Beach Motel van Cleef-Festival, Sankt Peter-Ording (13.01.2024)
Der zweite Tag des großartigen Beach Motel van Cleef-Festivals beginnt mit einem formidablen Kater und einem ausgiebigen Spaziergang am Strand von Sankt Peter-Ording. Dort trifft man auch einen Großteil der Besucher*innen, denn tatsächlich kommt Nachmittags für ein Stündchen die Sonne raus.
Nachdem Grillmaster Flash sein kommendes (Metal-) Album in einem „Listening“ vorstellen durfte, geht es pünktlich um 19 Uhr mit Herrenmagazin los. Ich hab über die vergangenen Jahre ein wenig vergessen, wie toll diese Band ist und wie viele Hits die Hamburger im Petto haben. Mit „In den dunkelsten Stunden“ loszulegen, muss man sich auch erstmal leisten können. Für mich einer der besten deutschsprachigen Songs überhaupt. Aber auch „Alle sind so“ und „Lnbrg“ werden vom begeisterten Publikum lauthals mitgesungen. Dazu der tolle Sound, mehr kann man sich eigentlich gar nicht wünschen.
Danach habe ich leider zwei Bands verpasst. Low Key Orchestra fiel dem Abendessen zum Opfer, Nichtseattle meinem schlechten Zeitmanagement und einem Tischtennis-Match gegen die Schweizer Annie Taylor. Gerade Nichtseattle hätte ich gerne gesehen, da ich ihr Album „Kommunistenlibido“ ziemlich toll finde. Doof.

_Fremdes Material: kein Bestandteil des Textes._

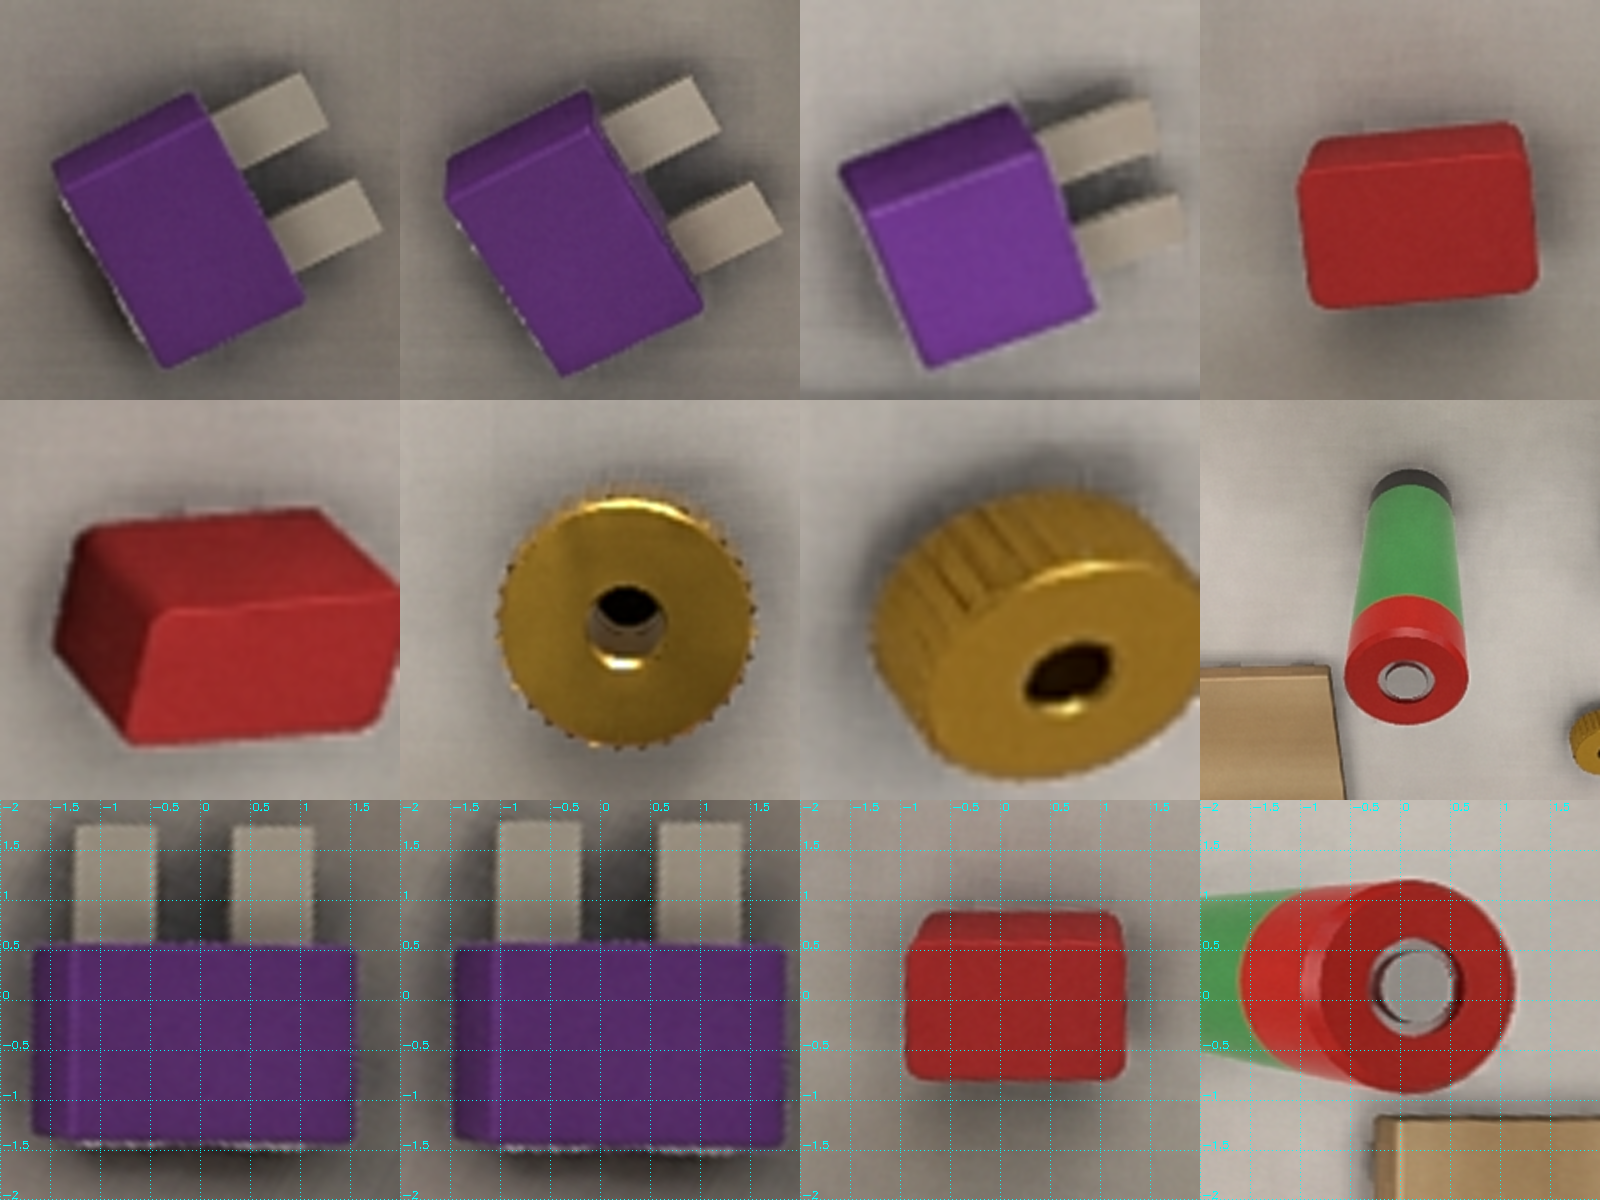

Tja, und dann waren da noch Snake Eyes aus Brighton. Die sich selbst irgendwo zwischen Grunge und Brit-Pop verorten und das ganze Grit-Pop nennen. Alter Schwede, was für ein unfassbares Brett. Ich habe lange nicht mehr solch eine Power gehört, die nur durch eine Gitarre kreiert wurde. Dazu noch eine äußerst agile Bassistin und ein unfassbar sympathischer Drummer, die gemeinsam ein mehr als stabiles Rhythmusgerüst dazu bauen. Meine Fresse. Hört Euch mal „Skeleton“ auf dem Streaming-Dienst Eurer Wahl an. Hammer.
Danach Matze Rossi. Ich mag ihn ja unglaublich gerne. Und auch musikalisch kann der Gute überzeugen. Gegen Ende seines Sets covert er Danger Dans „Das ist alles von der Kunstfreiheit gedeckt“ und fügt dem Song noch eine eigene Strophe hinzu, in der er auf die Missstände in seiner Heimatregion hinweist. Insgesamt ein weiterer ganz wunderbarer Auftritt von ihm. Am Ende merkt man aber, dass sich im hinteren Drittel die Reihen etwas lichten, schließlich spielen Kettcar im Anschluss. Und da will man sich natürlich die guten Plätze sichern.
Kettcar liebe ich seit ihrem Debütalbum „Du und wie viel von deinen Freunde“ (2002). Mich hat selten ein Album derart emotional abgeholt. Diese Band in so einem intimen Rahmen zu sehen, ist eigentlich schon die Anreise wert. Kettcar spielen sich durch ein 90-minütiges Best of-Set, dass eigentlich keine Wünsche übrig lässt. Das Publikum singt ausgelassen mit. „Landungsbrücken raus“, „Deiche“, „Balu“ oder auch der Wiebusch-Track „Der Tag wird kommen“ sind und bleiben halt Hits. Dazu die charmanten Ansagen von Bassist Reimer, die für den ein oder anderen Lacher sorgen – fertig ist der perfekte Abschluss eines unfassbar schönen Festivals und steigert die Vorfreude auf die kommende Single „München“ und das im April 2024 erscheinende neue Album.
Danach bittet Christiane Falk noch zum Tanz. Ich verabschiede mich schweren Herzens um 2 Uhr aus dem Beach Motel und spaziere in einer stürmischen aber sternenklarer Nacht zu meinem Schlafplatz zurück. Zwei Tage ohne AFD, ohne Wut, ohne Intoleranz und Ignoranz. Das alles geht in diesem kleinen Rahmen und man fragt sich, warum das nicht auch Gesamtgesellschaftlich funktioniert? Umso wichtiger ist es aber, dass ein Label wie Grand Hotel van Cleef und eigentlich alle anderen Beteiligten (Bands, Mitveranstalter, Promoter*innen, Techniker*innen u.a.) auf diesem Festival dieses so wichtige Fähnchen hochhalten. So können die von dem ganzen Hass müde gewordenen Mit-40er kurz mal Luft holen. Danke, das habe ich wirklich mal wieder gebraucht.